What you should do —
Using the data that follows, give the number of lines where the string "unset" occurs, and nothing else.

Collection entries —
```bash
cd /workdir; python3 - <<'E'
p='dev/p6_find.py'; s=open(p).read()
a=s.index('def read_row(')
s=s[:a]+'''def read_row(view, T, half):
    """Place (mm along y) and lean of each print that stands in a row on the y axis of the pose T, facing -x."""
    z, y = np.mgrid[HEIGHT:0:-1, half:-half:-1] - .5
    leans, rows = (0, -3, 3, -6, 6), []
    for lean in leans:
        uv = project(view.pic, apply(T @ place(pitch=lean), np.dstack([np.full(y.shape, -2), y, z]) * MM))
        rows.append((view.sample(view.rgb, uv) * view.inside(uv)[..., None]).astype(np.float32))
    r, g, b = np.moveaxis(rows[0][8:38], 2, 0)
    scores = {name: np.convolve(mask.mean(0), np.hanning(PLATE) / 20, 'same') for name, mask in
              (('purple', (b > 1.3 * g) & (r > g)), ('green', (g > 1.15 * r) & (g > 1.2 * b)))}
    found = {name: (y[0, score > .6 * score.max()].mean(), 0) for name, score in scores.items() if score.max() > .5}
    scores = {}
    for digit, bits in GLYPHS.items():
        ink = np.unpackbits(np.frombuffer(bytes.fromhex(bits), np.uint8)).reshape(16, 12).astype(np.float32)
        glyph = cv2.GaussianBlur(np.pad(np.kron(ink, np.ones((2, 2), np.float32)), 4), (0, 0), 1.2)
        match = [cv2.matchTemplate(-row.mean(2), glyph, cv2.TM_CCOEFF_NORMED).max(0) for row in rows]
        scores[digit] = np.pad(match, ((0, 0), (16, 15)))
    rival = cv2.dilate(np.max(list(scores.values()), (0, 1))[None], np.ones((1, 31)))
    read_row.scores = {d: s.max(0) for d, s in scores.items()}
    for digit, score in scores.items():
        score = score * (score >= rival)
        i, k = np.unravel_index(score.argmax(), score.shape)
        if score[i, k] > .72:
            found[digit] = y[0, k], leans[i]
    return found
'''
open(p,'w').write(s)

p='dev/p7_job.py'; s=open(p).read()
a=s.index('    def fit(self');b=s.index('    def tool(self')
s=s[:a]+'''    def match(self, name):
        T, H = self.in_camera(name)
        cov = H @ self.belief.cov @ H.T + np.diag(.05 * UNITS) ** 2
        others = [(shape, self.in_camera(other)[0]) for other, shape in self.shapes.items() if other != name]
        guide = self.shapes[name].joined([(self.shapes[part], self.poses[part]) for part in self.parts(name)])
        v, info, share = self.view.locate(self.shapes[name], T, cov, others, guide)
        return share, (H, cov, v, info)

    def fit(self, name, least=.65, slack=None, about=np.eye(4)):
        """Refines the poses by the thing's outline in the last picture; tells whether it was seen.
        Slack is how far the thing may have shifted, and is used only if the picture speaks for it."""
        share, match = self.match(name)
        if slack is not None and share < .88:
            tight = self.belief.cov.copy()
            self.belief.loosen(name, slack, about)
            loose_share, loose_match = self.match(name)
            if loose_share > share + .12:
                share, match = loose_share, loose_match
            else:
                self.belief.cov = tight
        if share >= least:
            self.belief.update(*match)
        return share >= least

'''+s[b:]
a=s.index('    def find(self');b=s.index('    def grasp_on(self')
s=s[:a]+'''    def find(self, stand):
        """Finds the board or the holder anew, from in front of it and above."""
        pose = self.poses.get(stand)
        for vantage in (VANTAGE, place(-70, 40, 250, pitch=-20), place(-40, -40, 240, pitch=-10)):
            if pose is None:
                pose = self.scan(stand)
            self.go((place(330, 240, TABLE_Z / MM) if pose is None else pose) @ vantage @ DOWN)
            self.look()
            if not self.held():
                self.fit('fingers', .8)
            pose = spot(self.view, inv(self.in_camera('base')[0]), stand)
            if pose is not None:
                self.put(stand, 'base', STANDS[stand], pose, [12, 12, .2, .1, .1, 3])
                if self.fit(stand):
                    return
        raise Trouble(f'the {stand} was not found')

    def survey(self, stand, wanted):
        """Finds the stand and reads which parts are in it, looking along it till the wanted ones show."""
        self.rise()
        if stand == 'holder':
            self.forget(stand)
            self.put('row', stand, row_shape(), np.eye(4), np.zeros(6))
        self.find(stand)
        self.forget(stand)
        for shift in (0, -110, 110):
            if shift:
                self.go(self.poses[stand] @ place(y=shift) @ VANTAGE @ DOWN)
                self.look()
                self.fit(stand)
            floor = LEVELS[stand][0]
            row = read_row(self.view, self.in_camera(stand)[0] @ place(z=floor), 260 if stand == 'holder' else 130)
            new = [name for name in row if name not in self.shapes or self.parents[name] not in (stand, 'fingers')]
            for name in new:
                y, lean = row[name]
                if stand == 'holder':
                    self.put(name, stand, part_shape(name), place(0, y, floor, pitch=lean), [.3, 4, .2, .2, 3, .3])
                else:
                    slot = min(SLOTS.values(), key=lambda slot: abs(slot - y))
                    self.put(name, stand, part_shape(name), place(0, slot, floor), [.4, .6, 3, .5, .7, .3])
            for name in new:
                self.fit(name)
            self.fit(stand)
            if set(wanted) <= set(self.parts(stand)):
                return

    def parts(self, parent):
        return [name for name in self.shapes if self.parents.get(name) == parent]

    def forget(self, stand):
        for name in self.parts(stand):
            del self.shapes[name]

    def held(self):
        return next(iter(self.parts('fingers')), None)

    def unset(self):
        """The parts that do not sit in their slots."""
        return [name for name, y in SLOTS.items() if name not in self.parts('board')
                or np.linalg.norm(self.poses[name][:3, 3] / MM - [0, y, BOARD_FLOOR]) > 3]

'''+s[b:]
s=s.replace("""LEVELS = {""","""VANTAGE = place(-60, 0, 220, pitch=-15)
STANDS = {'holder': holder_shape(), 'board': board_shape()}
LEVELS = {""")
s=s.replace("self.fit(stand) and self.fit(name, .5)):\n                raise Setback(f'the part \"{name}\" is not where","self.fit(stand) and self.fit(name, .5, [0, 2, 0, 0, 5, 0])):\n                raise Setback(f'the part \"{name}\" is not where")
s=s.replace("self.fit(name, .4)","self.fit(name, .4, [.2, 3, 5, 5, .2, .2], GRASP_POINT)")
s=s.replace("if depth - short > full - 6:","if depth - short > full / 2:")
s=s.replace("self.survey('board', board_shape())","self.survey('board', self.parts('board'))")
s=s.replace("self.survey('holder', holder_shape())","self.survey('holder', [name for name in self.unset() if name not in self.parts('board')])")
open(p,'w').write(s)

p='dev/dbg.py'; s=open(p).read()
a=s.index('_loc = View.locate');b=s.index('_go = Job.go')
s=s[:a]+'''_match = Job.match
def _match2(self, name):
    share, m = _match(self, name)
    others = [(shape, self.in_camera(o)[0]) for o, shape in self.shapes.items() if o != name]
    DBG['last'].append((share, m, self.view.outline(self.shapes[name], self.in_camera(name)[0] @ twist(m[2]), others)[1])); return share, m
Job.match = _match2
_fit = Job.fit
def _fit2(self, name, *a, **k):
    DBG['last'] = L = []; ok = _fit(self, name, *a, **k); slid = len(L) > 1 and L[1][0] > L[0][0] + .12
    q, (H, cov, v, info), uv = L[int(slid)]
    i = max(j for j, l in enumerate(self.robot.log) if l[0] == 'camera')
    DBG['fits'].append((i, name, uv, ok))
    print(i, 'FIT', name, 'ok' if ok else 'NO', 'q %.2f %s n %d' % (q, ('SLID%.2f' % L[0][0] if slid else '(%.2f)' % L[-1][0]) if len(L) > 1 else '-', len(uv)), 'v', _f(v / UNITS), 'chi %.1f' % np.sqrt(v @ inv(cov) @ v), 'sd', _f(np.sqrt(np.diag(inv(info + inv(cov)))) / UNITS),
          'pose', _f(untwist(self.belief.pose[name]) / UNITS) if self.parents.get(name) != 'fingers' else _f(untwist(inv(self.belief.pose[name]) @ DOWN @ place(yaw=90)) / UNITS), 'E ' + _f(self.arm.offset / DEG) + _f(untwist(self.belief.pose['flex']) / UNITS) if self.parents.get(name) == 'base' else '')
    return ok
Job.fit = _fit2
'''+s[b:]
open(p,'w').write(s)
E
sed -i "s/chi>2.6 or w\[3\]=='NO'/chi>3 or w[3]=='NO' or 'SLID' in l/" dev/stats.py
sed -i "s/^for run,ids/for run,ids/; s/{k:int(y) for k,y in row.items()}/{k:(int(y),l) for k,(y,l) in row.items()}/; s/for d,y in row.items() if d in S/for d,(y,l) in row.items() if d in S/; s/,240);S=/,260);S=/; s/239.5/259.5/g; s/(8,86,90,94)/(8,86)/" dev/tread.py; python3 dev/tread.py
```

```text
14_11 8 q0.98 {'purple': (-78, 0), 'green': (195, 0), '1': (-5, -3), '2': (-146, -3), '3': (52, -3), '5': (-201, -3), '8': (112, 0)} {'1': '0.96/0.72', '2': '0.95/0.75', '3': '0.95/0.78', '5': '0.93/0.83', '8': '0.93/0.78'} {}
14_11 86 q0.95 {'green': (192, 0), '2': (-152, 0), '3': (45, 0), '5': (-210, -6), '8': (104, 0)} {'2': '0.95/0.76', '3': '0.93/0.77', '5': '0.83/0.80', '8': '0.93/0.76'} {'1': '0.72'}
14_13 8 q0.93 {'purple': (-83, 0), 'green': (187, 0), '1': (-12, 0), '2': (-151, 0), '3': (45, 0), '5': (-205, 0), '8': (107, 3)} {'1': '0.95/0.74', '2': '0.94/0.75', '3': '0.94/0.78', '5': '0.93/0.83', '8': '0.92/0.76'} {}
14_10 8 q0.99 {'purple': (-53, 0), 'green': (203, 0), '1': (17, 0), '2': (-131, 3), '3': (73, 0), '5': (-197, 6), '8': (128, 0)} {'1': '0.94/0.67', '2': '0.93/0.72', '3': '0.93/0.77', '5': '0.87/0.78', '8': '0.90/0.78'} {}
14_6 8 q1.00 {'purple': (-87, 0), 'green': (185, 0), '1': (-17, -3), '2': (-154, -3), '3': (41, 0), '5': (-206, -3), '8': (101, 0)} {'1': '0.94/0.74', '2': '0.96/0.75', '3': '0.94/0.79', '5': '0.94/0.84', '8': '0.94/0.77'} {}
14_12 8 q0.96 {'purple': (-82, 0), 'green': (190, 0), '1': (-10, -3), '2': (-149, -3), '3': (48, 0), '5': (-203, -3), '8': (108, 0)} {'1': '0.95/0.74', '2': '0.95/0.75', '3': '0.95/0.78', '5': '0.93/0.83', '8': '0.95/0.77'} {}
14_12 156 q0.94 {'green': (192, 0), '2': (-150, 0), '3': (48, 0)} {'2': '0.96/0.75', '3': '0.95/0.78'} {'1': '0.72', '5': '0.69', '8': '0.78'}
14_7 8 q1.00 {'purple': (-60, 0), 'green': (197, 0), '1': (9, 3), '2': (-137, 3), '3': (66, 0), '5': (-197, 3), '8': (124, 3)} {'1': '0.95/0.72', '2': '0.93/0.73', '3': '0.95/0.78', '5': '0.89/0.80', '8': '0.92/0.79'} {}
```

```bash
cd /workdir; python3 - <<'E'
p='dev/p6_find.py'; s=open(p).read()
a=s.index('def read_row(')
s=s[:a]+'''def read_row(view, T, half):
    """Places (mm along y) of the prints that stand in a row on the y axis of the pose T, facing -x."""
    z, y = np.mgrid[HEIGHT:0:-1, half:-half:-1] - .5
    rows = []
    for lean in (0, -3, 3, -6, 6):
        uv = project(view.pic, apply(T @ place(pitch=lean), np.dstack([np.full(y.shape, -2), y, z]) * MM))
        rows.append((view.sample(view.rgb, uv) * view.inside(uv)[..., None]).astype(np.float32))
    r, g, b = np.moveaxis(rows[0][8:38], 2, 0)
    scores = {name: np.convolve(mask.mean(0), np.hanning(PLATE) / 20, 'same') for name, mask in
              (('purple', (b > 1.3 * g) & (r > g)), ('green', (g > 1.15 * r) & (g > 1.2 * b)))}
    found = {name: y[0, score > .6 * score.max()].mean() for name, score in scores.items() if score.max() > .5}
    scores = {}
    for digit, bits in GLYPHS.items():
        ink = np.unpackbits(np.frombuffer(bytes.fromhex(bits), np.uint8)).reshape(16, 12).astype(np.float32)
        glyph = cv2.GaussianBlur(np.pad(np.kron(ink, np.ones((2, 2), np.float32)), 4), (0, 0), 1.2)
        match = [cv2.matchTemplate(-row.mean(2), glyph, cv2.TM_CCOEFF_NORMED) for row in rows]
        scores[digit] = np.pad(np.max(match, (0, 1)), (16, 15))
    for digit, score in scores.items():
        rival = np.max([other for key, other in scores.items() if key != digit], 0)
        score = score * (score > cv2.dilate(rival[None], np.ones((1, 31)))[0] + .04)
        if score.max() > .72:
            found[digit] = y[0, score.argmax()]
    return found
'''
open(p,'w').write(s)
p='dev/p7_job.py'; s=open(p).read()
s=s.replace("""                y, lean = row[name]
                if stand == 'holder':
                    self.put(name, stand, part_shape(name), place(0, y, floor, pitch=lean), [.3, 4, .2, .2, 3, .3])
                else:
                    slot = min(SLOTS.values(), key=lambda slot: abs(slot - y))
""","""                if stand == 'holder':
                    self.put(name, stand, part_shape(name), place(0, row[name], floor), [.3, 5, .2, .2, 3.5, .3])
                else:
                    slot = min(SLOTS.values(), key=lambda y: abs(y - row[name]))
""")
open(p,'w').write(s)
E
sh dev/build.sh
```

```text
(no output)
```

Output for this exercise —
2